Contrary to the notion that COVID-19 has less death rate compared with influenza, WHO says about 3.4% of reported COVID-19 cases have died globally compared with generally far fewer than 1% of those infected with influenza.
Contrary to the general notion that coronavirus disease (COVID-19) has less death rate compared with influenza (commonly called as seasonal flu), globally, COVID-19 has caused more than three times the number of deaths in reported cases than influenza. Across the world, about 3.4% of reported COVID-19 cases have died compared with generally “far fewer than 1% of those infected” with influenza, WHO Director-General Tedros Adhanom Ghebreyesus said during a press briefing on March 3.

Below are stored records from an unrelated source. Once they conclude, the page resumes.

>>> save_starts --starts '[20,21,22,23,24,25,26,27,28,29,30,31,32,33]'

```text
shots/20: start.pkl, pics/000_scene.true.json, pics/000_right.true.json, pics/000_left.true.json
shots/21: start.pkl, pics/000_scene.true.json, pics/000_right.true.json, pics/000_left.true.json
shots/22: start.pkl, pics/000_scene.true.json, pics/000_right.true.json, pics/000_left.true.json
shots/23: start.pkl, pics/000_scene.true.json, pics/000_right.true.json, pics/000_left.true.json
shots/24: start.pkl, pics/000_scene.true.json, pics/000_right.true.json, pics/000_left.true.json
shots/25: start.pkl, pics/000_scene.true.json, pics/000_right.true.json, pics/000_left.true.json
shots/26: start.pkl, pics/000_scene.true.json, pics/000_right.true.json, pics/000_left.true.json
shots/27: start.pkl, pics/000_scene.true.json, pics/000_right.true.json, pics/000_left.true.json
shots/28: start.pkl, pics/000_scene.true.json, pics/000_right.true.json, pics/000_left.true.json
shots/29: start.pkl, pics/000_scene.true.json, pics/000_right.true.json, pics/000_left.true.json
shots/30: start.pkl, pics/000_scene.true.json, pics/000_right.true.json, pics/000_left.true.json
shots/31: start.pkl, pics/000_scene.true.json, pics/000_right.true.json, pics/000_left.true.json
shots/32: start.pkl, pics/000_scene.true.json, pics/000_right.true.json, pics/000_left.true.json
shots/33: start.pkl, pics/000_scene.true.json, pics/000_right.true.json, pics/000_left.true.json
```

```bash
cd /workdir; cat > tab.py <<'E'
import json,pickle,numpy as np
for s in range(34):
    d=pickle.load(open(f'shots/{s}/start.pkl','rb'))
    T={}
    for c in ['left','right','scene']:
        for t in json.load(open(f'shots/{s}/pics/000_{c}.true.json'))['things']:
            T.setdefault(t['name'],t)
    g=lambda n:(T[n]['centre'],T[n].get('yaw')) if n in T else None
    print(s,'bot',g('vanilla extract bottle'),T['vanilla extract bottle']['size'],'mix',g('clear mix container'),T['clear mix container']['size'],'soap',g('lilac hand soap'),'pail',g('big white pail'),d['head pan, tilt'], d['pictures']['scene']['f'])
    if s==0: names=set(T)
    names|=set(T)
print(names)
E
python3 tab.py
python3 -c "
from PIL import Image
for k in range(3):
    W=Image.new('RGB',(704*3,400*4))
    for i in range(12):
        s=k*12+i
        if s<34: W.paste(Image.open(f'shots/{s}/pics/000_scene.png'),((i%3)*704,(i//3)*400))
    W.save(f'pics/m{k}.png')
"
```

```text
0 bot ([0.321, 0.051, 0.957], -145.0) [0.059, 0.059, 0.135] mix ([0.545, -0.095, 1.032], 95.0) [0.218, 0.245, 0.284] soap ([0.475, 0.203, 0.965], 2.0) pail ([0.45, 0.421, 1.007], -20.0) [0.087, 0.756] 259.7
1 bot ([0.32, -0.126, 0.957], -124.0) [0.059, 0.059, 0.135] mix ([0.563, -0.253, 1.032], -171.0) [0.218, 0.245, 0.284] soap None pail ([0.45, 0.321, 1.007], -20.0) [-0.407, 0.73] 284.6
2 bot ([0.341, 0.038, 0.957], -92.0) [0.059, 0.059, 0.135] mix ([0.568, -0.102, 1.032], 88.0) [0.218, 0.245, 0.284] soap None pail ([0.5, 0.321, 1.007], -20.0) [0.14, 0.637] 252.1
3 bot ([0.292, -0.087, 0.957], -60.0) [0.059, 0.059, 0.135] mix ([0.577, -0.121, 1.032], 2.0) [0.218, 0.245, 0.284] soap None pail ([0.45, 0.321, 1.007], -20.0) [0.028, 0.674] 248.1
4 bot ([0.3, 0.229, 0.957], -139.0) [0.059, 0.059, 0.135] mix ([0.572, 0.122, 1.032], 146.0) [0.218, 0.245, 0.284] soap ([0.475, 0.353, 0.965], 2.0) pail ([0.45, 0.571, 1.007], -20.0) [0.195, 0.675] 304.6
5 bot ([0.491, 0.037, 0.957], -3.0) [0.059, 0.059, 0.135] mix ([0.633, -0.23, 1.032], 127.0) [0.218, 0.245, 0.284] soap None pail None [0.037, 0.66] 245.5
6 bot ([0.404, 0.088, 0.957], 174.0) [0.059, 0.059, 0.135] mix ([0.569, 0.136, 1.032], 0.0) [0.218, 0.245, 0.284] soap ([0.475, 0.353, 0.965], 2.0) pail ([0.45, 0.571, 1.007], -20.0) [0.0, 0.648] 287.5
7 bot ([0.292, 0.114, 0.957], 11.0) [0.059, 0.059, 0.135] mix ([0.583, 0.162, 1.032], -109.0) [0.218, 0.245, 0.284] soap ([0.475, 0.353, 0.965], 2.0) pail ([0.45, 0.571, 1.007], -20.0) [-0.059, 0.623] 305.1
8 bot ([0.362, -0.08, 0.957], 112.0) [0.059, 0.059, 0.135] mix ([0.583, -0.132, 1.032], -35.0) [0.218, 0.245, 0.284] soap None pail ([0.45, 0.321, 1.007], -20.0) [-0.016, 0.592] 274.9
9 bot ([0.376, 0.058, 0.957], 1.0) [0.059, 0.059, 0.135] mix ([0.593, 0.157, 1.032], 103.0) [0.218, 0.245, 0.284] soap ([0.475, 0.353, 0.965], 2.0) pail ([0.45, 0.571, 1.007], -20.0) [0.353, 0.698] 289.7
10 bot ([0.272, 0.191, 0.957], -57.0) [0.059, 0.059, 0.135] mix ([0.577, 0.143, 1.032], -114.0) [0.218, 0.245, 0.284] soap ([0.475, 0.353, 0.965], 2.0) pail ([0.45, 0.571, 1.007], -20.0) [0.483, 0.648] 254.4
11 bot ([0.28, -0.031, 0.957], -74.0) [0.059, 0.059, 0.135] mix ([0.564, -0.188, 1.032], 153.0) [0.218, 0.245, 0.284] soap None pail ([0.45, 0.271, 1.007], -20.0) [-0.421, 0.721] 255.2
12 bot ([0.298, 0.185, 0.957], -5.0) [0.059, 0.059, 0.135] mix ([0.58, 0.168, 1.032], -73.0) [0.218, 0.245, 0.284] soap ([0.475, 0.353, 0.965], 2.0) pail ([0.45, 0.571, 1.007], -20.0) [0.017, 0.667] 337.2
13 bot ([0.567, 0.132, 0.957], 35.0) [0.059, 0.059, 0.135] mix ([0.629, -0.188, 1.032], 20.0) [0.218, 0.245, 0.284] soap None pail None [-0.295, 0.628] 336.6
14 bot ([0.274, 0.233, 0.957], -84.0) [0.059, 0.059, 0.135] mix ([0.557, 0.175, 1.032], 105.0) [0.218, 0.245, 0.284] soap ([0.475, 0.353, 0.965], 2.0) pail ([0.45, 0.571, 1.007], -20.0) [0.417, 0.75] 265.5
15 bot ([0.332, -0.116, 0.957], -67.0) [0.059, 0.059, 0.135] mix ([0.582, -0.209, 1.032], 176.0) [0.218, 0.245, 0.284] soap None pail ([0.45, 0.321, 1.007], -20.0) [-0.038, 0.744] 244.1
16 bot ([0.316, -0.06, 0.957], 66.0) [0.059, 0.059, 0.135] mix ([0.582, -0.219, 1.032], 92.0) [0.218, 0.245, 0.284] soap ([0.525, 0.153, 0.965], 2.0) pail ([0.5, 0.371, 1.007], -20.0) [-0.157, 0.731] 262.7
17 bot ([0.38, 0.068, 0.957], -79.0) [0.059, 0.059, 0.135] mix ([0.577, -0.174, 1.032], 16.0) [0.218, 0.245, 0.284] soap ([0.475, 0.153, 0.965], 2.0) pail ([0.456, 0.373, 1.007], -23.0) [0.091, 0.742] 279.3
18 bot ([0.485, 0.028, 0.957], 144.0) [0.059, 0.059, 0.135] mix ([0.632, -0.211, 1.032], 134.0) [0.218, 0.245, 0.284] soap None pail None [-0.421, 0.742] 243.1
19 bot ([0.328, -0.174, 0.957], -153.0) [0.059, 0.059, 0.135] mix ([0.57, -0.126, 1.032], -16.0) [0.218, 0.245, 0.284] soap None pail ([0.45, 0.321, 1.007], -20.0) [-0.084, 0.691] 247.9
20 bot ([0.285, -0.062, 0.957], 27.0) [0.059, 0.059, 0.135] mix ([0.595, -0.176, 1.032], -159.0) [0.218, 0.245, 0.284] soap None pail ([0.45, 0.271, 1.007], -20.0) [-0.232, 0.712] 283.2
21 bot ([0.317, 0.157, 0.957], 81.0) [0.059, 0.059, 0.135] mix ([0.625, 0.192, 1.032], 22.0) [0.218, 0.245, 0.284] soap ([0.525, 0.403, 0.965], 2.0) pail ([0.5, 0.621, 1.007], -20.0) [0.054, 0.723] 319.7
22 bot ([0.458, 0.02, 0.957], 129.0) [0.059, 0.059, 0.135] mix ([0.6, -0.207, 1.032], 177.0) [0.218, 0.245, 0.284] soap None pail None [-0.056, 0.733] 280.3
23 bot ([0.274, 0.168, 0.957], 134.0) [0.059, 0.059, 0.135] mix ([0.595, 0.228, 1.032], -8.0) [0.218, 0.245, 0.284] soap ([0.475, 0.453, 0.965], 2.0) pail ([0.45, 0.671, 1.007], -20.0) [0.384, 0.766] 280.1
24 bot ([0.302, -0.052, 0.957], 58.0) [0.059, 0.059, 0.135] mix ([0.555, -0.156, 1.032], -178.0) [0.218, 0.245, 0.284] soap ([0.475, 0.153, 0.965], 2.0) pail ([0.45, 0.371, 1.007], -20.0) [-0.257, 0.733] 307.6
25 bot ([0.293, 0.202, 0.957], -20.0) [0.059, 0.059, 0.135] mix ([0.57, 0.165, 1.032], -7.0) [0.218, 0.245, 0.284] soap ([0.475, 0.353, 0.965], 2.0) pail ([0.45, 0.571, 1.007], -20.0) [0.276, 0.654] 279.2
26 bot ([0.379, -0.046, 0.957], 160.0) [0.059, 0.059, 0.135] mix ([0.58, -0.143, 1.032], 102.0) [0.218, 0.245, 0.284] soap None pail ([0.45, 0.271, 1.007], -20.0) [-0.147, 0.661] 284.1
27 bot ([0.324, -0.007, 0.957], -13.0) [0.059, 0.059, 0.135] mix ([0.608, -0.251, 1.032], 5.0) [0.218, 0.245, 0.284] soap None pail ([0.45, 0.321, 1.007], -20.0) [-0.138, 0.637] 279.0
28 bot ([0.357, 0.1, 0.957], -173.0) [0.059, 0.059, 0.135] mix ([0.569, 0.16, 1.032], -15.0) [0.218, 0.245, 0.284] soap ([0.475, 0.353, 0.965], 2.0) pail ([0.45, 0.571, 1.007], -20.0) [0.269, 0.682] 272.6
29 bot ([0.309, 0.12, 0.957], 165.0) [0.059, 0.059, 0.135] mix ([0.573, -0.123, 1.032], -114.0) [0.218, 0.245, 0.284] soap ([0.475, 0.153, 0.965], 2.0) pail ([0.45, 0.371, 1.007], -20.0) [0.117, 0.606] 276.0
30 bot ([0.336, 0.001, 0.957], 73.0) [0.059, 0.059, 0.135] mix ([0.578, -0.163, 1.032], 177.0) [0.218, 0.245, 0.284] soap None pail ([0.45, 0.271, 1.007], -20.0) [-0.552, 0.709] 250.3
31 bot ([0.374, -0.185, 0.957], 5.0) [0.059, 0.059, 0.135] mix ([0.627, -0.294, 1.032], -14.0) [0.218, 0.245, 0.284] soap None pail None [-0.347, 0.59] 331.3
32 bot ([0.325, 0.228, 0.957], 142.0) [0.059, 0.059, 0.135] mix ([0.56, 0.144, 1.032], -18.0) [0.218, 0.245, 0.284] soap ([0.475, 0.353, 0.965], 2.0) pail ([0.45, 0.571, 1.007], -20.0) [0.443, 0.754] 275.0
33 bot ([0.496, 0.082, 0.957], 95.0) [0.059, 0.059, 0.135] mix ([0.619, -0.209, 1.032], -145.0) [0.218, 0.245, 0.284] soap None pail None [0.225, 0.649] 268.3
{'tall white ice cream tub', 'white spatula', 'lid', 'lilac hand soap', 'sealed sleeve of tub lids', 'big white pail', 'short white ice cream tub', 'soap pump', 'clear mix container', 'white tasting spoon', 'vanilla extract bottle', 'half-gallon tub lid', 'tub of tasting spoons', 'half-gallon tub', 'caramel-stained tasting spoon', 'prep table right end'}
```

As on March 4 (10.15 am), the number of confirmed cases globally is 93,136 and deaths at 3,198. The total number of cases reported from mainland China is 80,151 and deaths at 2,943. With 4,812 cases (28 deaths), the case load in South Korea is the highest outside China. At 79, Italy has reported the most number of deaths outside China, and is closely followed by Iran with 77 deaths.
The reason why COVID-19 causes more deaths compared with influenza is because COVID-19 “causes more severe disease than seasonal influenza”, the WHO Chief said. Also, due to its recurrence every year, people have built some level of immunity against seasonal influenza, which is not the case with the novel SARS-CoV-2 virus and hence more people are susceptible to SARS-CoV-2 infection.
In the case of China, as on February 20, the case fatality ratio (ratio of deaths from a disease to the total number of diagnosed cases) was 3.8% — 2,114 deaths in 55,924 confirmed cases. The case fatality ratio was high for Wuhan (5.8%) and low for the rest of mainland China (0.7%).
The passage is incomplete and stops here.